I have 5 IBC's in an insulated room in my barn, The water will be pumped from the ST to a 10 gallon aquarium filled with pea gravel and heavily aerated, which will then overflow to the IBC. Each IBC has a 10 gallon aquarium on the inlet. I also have 4 - 29 gallon aquariums that will get water from the sump and overflow to the IBC's. These will be used for my breeding pairs.
My greenhouse is about 180' away from my fish room, I haven't got them piped together as of yet but will hopefully get the trench done before winter. I have piped one of my IBC's to be converted to a sump tank in the event of my drain line freezing.
180 feet is far, be sure to use big pipe and arrange an inspection point or clean out or three.
Definitely make sure you put a grate on the drain so fish can't go spelunking down your pipes. I lost a goldfish that way not too long ago.
The pump will put up about 20# pressure. It has a 1" outlet. My plan is to use a 2" return line with a clean out at the greenhouse and just outside the fish room.
I found (at Lowes) a really nice glue in drain that fits the inside of a 2" pipe. It has 1/4"X1/4" square holes that should keep my fish in the tank. I am thinking of putting an IBC just outside the fish room to grow some duck weed in. If a small fish goes for a swim then it should end up in the duck weed tank instead of the growbeds. I was also thinking of putting in a swirl filter to drop out some solids. It would also have to be outside,Or just clean the solids out of the duckweed tank. I'm not sure which is the best option.
If your pump is a strong one with a 1" fitting, I would say that perhaps a 2" drain line for gravity flow return may not be big enough to keep up with that pump, especially if it is running such a long distance with some ups and downs and elbows etc.
How many gallons per minute will the pump be delivering to your fish tanks? Then you will want to look into if your drain line with the long distance and amount of fall from the water height down to where it will be draining will move more than that many gallons per minute through a 2" pipe.
The pump puts out 1300 GPH. The IBC inlets are valved. I can vary the flow by re-cycling it through the grow beds.
I put some clear PVC on the 2" combined outlet, so i can see if it starts to get overwelmed.
Is that nominal 1300 gph? or is 1300 gph how much you expect the pump to deliver back to the fish room through the 180 + foot of 1" pipe and at the height of the fish tanks?

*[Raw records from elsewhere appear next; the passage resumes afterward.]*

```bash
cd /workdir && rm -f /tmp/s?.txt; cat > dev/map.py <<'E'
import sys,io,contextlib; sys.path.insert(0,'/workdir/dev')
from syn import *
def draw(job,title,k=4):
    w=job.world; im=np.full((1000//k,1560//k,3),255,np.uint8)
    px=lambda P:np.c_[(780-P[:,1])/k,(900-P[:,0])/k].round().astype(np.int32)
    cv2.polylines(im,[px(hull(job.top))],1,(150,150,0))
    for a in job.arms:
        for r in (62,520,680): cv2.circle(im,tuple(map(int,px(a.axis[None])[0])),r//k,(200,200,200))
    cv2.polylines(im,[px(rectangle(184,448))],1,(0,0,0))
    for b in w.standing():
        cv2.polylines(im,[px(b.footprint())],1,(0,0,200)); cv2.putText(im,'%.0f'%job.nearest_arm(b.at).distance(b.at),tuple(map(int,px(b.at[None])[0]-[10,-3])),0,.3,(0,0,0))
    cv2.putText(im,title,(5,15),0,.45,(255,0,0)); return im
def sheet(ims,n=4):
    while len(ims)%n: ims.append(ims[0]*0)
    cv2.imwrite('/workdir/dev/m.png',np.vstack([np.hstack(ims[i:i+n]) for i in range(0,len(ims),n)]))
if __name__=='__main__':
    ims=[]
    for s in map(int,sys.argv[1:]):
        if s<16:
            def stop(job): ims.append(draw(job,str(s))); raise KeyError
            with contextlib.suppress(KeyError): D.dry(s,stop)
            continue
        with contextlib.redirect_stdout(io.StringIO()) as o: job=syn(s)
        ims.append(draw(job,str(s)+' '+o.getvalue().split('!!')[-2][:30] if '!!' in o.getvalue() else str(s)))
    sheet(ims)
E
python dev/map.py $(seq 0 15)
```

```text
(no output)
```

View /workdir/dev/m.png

The pump has a 1" threaded outlet that i'm going to couple to a 2" line returning to the fish room, Once inside the fish room the line will narrow down to 1 1/4 pipe that has 10 pipes that go to my 5-10 gallon aquariums filled with gravel and also my 4-29 gallon breeder tanks. These 10 pipes are 1/2" PVC with valves to adjust the flow to each tank that overflow to the IBC's.
So the 180' pipe will be 2" and the top of the fish tanks are about 4' above the water level in the sump.
The fish room overflow is also 2" going back to the growbeds, This line will split into 2 lines going to 2 flood and drain beds that are 4' wide and 38' long. These 2 beds will drain to a 4' wide by 38' long deep water raft, That will drain to the sump.
I'll go take some pics.
This is a pic of the 1 1/4 line from the sump, It is 2" from the sump to the fish room. This pics shows the inlet to the 10 gallon aquarium (in the back) and the inlet to the 29 gallon breeder tank (right). The hole in the wood is where they will both overflow to. Overflows are yet to be built. This is for 1 IBC. The other 4 are piped the same.
This is a pic of the 2" combined outlet that will gravity flow to the growbeds. The 2" valve is where i can block the flow going to the growbeds and convert this IBC to a sump (incase the line to the growbeds freezes). Also in this pic is one of the air powered water circulators that connects to the bottom valve.